On the plus side, however, in some cases, the raised skin actually returns to its original flatness once it’s been punctured with a needle. In these instances, your tattoo cover-up might even help reverse some scarring and damage done by the half-blind rookie who worked on you in the first place. Not a bad deal.


· You might not need a cover-up at all – you may just need a ‘touch-up’

In some cases, a cover-up or tattoo removal may not even be necessary at all. While ex’s names and bad designs may be a personal issue you think needs to disappear, your artist may offer a cheaper, easier and less extensive solution – the touch-up.

With touch-ups, the artist simply reworks some of the dull areas, fixes the lines and adds some fresh contrast. Script and names can be reconfigured (just ask Johnny Depp), and even the worst work can be redesigned into fine body art.

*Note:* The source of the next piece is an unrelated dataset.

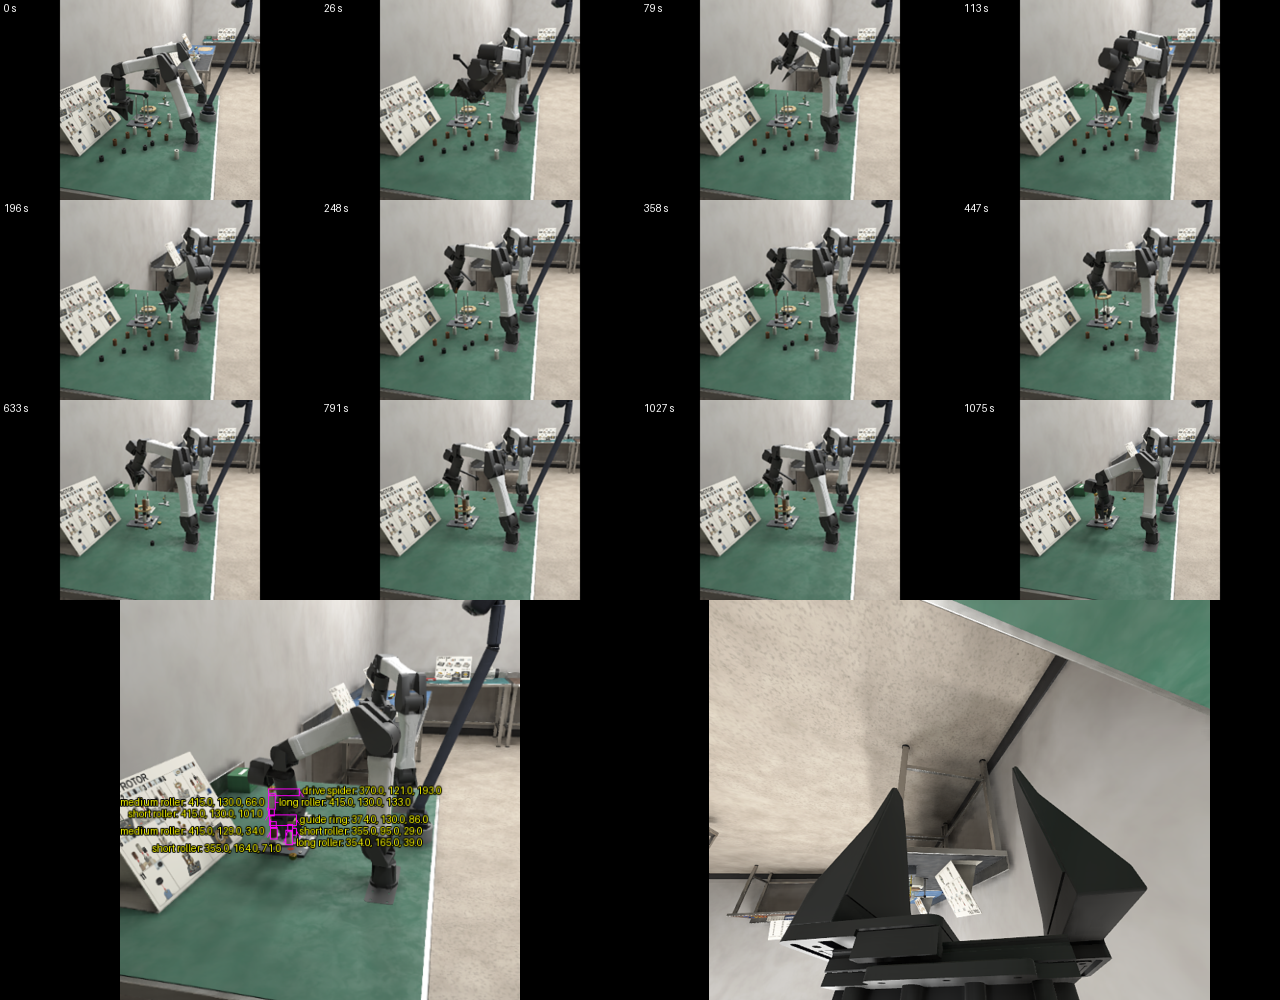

Depending on the circumstances, the artist might even suggest one or two sessions of laser treatment to lighten up portions of the tattooed area instead of removing it. This is more often the case with large areas of skin in need of a tattoo cover-up that is just too dark to work out. Just remember that laser treatment can be extremely expensive and has a rather low success rate when compared to cover-ups.

So, if you do decide to get lasered, make sure you find a reputable, experienced therapist to do it for you to avoid scarring the tattooed area.

Covering up tattoos – A new beginning for your existing body art

Cover-up tattoos are the perfect solution to those bad ideas, fading mistakes, tattoo regrets and stale art. They give your tattoos a second shot at glory and cost a whole lot less than laser. While you still have the option of wiping your old tattoos off your body for good, think about the pain, time and effort it’ll take to get it done.

Don’t abandon your tattoos. No matter how bad they look now, with a tattoo cover-up delivered by seasoned pros and experts in their fields, you could end up with something much more beautiful than you could’ve imagined. Besides, hanging out at a vibrant professional tattoo studio full of passionate people beats getting your flesh seared in a dreary doctor's office.


Conclusion - Watergate & Chernobyl-level cover-ups that work

So, there you have it - the low down on cover-up tattoos. Take your time to find an artist who knows what they’re doing, save up to have it done properly, and you will walk away with a brilliant piece of art that will truly last a lifetime. And in the worst-case scenario, you can still opt for the tattoo removal route.